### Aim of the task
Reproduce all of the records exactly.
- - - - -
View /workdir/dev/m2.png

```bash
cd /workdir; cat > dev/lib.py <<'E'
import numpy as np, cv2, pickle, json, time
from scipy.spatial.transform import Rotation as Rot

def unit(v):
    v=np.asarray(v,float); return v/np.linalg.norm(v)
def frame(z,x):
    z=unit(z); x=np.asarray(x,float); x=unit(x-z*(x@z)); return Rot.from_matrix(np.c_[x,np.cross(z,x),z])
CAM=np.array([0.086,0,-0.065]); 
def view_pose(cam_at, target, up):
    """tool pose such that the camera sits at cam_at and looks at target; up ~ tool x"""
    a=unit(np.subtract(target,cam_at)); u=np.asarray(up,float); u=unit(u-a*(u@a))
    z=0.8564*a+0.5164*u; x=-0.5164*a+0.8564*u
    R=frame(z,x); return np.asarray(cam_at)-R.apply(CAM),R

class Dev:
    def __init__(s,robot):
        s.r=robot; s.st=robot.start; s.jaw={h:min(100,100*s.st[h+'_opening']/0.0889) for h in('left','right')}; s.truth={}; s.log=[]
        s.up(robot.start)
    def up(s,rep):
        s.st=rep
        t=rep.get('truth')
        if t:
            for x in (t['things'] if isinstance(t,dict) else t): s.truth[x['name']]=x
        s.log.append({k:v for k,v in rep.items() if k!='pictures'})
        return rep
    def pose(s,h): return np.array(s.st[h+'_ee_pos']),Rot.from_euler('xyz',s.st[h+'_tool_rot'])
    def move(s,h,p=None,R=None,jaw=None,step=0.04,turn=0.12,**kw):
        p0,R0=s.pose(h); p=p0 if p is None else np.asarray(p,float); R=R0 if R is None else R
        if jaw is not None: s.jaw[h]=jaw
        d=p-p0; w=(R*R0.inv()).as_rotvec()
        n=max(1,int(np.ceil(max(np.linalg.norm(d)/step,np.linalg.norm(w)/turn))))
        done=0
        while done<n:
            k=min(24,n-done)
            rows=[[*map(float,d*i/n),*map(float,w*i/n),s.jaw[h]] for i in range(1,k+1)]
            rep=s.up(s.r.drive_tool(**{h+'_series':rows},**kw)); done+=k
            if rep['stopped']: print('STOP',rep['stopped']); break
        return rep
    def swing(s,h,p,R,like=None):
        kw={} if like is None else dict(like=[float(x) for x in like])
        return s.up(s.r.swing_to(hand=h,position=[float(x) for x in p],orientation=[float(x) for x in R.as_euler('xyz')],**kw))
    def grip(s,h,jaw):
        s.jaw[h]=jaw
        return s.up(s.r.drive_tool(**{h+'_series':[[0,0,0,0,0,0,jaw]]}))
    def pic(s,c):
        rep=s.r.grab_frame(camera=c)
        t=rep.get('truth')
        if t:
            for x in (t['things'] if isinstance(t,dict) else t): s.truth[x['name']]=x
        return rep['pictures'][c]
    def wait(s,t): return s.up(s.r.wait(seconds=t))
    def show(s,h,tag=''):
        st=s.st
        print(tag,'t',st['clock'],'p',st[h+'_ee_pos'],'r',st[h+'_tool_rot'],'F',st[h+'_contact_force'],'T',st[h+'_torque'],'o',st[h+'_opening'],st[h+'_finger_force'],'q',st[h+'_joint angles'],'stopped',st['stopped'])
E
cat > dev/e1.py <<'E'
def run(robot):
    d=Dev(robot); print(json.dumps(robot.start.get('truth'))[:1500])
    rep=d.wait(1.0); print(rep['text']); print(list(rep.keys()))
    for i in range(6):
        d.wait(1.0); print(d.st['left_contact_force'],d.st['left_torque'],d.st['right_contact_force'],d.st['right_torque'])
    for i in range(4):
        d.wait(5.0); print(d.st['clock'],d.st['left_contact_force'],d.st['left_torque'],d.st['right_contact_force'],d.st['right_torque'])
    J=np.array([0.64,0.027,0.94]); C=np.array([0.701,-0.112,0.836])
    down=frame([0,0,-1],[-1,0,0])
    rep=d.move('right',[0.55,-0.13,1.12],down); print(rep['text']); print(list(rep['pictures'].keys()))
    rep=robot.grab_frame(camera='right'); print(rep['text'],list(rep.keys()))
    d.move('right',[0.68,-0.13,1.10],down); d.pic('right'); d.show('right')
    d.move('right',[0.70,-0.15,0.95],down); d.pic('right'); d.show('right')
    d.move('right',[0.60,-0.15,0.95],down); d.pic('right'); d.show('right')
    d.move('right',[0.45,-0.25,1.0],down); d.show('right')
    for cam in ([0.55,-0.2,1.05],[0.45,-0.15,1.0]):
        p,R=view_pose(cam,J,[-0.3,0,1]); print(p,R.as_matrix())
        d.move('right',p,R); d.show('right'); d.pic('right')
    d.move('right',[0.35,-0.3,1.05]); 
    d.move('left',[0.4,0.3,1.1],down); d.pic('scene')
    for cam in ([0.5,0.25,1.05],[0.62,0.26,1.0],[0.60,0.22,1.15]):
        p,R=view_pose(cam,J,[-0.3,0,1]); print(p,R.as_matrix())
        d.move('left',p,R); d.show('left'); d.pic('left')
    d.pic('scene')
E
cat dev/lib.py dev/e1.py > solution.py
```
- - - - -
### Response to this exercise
View /workdir/dev/m2.png

```bash
cd /workdir; cat > dev/lib.py <<'E'
import numpy as np, cv2, pickle, json, time
from scipy.spatial.transform import Rotation as Rot

def unit(v):
    v=np.asarray(v,float); return v/np.linalg.norm(v)
def frame(z,x):
    z=unit(z); x=np.asarray(x,float); x=unit(x-z*(x@z)); return Rot.from_matrix(np.c_[x,np.cross(z,x),z])
CAM=np.array([0.086,0,-0.065]); 
def view_pose(cam_at, target, up):
    """tool pose such that the camera sits at cam_at and looks at target; up ~ tool x"""
    a=unit(np.subtract(target,cam_at)); u=np.asarray(up,float); u=unit(u-a*(u@a))
    z=0.8564*a+0.5164*u; x=-0.5164*a+0.8564*u
    R=frame(z,x); return np.asarray(cam_at)-R.apply(CAM),R

class Dev:
    def __init__(s,robot):
        s.r=robot; s.st=robot.start; s.jaw={h:min(100,100*s.st[h+'_opening']/0.0889) for h in('left','right')}; s.truth={}; s.log=[]
        s.up(robot.start)
    def up(s,rep):
        s.st=rep
        t=rep.get('truth')
        if t:
            for x in (t['things'] if isinstance(t,dict) else t): s.truth[x['name']]=x
        s.log.append({k:v for k,v in rep.items() if k!='pictures'})
        return rep
    def pose(s,h): return np.array(s.st[h+'_ee_pos']),Rot.from_euler('xyz',s.st[h+'_tool_rot'])
    def move(s,h,p=None,R=None,jaw=None,step=0.04,turn=0.12,**kw):
        p0,R0=s.pose(h); p=p0 if p is None else np.asarray(p,float); R=R0 if R is None else R
        if jaw is not None: s.jaw[h]=jaw
        d=p-p0; w=(R*R0.inv()).as_rotvec()
        n=max(1,int(np.ceil(max(np.linalg.norm(d)/step,np.linalg.norm(w)/turn))))
        done=0
        while done<n:
            k=min(24,n-done)
            rows=[[*map(float,d*i/n),*map(float,w*i/n),s.jaw[h]] for i in range(1,k+1)]
            rep=s.up(s.r.drive_tool(**{h+'_series':rows},**kw)); done+=k
            if rep['stopped']: print('STOP',rep['stopped']); break
        return rep
    def swing(s,h,p,R,like=None):
        kw={} if like is None else dict(like=[float(x) for x in like])
        return s.up(s.r.swing_to(hand=h,position=[float(x) for x in p],orientation=[float(x) for x in R.as_euler('xyz')],**kw))
    def grip(s,h,jaw):
        s.jaw[h]=jaw
        return s.up(s.r.drive_tool(**{h+'_series':[[0,0,0,0,0,0,jaw]]}))
    def pic(s,c):
        rep=s.r.grab_frame(camera=c)
        t=rep.get('truth')
        if t:
            for x in (t['things'] if isinstance(t,dict) else t): s.truth[x['name']]=x
        return rep['pictures'][c]
    def wait(s,t): return s.up(s.r.wait(seconds=t))
    def show(s,h,tag=''):
        st=s.st
        print(tag,'t',st['clock'],'p',st[h+'_ee_pos'],'r',st[h+'_tool_rot'],'F',st[h+'_contact_force'],'T',st[h+'_torque'],'o',st[h+'_opening'],st[h+'_finger_force'],'q',st[h+'_joint angles'],'stopped',st['stopped'])
E
cat > dev/e1.py <<'E'
def run(robot):
    d=Dev(robot); print(json.dumps(robot.start.get('truth'))[:1500])
    rep=d.wait(1.0); print(rep['text']); print(list(rep.keys()))
    for i in range(6):
        d.wait(1.0); print(d.st['left_contact_force'],d.st['left_torque'],d.st['right_contact_force'],d.st['right_torque'])
    for i in range(4):
        d.wait(5.0); print(d.st['clock'],d.st['left_contact_force'],d.st['left_torque'],d.st['right_contact_force'],d.st['right_torque'])
    J=np.array([0.64,0.027,0.94]); C=np.array([0.701,-0.112,0.836])
    down=frame([0,0,-1],[-1,0,0])
    rep=d.move('right',[0.55,-0.13,1.12],down); print(rep['text']); print(list(rep['pictures'].keys()))
    rep=robot.grab_frame(camera='right'); print(rep['text'],list(rep.keys()))
    d.move('right',[0.68,-0.13,1.10],down); d.pic('right'); d.show('right')
    d.move('right',[0.70,-0.15,0.95],down); d.pic('right'); d.show('right')
    d.move('right',[0.60,-0.15,0.95],down); d.pic('right'); d.show('right')
    d.move('right',[0.45,-0.25,1.0],down); d.show('right')
    for cam in ([0.55,-0.2,1.05],[0.45,-0.15,1.0]):
        p,R=view_pose(cam,J,[-0.3,0,1]); print(p,R.as_matrix())
        d.move('right',p,R); d.show('right'); d.pic('right')
    d.move('right',[0.35,-0.3,1.05]); 
    d.move('left',[0.4,0.3,1.1],down); d.pic('scene')
    for cam in ([0.5,0.25,1.05],[0.62,0.26,1.0],[0.60,0.22,1.15]):
        p,R=view_pose(cam,J,[-0.3,0,1]); print(p,R.as_matrix())
        d.move('left',p,R); d.show('left'); d.pic('left')
    d.pic('scene')
E
cat dev/lib.py dev/e1.py > solution.py
```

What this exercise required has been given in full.